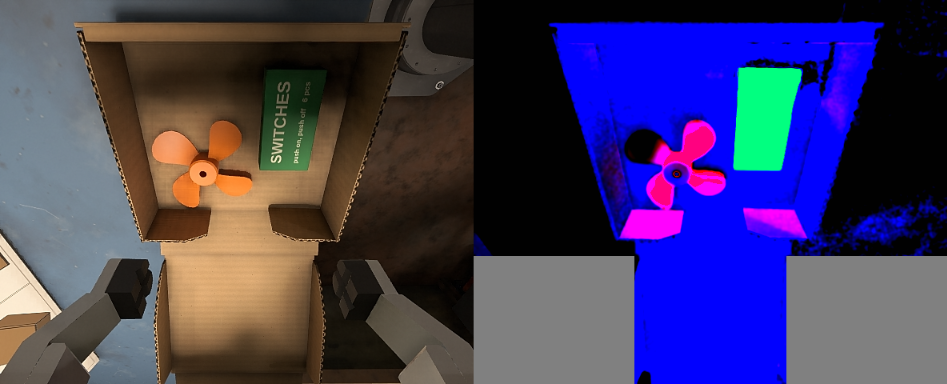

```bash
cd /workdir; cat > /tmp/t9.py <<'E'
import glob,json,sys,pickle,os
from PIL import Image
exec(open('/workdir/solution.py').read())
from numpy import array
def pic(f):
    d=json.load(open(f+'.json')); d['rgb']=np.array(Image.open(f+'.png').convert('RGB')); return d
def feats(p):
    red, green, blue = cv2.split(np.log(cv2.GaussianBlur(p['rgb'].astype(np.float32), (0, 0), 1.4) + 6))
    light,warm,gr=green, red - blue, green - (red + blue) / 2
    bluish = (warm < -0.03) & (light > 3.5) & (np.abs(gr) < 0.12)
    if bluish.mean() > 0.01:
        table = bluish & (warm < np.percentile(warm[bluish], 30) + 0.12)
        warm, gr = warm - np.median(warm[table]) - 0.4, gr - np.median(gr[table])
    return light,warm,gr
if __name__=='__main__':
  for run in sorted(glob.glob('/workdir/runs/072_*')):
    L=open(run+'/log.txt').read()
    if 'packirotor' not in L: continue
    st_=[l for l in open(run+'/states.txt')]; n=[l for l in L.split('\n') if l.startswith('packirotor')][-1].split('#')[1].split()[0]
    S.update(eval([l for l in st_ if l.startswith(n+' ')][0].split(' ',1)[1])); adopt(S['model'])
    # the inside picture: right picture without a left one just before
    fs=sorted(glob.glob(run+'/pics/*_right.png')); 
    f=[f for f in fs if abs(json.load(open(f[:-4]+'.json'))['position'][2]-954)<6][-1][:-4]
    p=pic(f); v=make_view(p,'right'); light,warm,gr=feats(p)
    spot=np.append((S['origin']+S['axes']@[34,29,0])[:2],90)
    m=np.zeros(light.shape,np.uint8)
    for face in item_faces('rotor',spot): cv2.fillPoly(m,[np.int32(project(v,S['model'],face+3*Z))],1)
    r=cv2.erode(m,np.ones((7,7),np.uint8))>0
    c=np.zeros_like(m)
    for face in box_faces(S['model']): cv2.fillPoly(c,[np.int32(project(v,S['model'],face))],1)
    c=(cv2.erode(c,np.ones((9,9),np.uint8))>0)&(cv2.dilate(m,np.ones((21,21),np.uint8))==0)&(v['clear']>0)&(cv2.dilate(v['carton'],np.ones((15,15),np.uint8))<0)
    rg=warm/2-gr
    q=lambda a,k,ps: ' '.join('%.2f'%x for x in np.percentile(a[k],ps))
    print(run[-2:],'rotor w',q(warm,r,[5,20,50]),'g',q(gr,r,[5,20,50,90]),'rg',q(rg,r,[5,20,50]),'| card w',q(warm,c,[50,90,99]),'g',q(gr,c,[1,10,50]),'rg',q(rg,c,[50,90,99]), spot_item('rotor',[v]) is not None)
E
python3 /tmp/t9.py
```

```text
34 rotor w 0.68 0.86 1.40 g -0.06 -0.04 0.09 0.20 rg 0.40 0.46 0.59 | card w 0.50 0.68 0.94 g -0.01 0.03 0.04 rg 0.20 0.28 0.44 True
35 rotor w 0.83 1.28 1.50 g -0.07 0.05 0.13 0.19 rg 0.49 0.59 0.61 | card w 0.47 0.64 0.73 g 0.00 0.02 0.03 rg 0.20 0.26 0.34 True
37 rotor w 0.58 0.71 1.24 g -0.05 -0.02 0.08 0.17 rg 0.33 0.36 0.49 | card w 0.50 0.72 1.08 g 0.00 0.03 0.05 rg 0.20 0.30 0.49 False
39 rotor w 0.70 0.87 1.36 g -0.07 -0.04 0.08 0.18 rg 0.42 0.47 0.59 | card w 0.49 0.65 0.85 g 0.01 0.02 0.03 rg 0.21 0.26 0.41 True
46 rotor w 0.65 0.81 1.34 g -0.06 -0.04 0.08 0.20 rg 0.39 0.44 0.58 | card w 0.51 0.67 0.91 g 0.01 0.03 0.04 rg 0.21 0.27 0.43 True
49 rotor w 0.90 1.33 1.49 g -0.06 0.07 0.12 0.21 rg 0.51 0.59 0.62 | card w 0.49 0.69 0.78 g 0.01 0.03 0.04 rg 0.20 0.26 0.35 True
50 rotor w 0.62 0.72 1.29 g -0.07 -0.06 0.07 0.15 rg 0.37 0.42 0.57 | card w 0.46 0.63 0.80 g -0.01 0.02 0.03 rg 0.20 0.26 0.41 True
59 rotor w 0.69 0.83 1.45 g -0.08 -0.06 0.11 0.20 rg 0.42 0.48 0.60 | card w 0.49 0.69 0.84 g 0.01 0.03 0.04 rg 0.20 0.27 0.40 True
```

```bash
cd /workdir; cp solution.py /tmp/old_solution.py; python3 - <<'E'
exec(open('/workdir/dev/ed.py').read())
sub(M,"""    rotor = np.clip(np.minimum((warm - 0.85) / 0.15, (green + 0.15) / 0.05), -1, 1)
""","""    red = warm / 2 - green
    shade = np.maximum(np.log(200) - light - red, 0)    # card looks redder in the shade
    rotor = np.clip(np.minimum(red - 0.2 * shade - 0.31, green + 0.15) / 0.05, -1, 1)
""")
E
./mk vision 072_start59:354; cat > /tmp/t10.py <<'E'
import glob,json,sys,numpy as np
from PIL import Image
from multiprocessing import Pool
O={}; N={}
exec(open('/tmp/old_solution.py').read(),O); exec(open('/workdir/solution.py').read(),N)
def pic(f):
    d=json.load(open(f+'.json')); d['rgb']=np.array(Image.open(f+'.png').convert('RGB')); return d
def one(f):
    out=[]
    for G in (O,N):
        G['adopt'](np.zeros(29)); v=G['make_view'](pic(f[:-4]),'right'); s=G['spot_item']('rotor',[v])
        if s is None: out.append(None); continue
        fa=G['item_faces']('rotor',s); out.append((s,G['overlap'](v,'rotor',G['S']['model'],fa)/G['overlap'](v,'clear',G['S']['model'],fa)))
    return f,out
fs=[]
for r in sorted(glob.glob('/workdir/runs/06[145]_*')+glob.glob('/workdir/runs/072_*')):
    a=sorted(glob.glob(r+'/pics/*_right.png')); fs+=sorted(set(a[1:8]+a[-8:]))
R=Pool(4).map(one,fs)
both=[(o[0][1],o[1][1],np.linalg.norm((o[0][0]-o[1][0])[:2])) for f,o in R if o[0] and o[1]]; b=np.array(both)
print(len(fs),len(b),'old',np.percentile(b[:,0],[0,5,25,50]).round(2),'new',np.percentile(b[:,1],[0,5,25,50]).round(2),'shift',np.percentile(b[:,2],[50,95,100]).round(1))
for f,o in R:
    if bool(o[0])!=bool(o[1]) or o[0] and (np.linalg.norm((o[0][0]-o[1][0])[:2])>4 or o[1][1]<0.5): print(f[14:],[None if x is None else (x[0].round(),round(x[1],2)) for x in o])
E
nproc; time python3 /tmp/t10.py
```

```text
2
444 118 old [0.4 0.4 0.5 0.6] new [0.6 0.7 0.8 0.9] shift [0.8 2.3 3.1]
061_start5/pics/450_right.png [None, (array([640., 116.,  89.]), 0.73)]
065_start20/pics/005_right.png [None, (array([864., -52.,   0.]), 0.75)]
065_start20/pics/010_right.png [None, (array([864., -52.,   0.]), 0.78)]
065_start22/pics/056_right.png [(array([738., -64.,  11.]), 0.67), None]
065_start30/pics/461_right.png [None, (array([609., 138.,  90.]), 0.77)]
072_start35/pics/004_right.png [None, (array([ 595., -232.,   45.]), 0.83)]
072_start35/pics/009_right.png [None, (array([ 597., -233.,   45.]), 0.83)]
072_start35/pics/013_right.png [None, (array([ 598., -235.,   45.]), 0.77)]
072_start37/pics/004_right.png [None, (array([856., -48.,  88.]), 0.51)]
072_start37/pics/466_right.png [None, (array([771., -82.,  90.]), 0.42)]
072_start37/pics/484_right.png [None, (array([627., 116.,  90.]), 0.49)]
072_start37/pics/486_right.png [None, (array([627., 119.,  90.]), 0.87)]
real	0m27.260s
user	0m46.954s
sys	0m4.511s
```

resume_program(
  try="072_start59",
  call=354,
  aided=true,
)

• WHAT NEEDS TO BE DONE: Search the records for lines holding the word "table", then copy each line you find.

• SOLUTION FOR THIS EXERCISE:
        table = bluish & (warm < np.percentile(warm[bluish], 30) + 0.12)
        warm, gr = warm - np.median(warm[table]) - 0.4, gr - np.median(gr[table])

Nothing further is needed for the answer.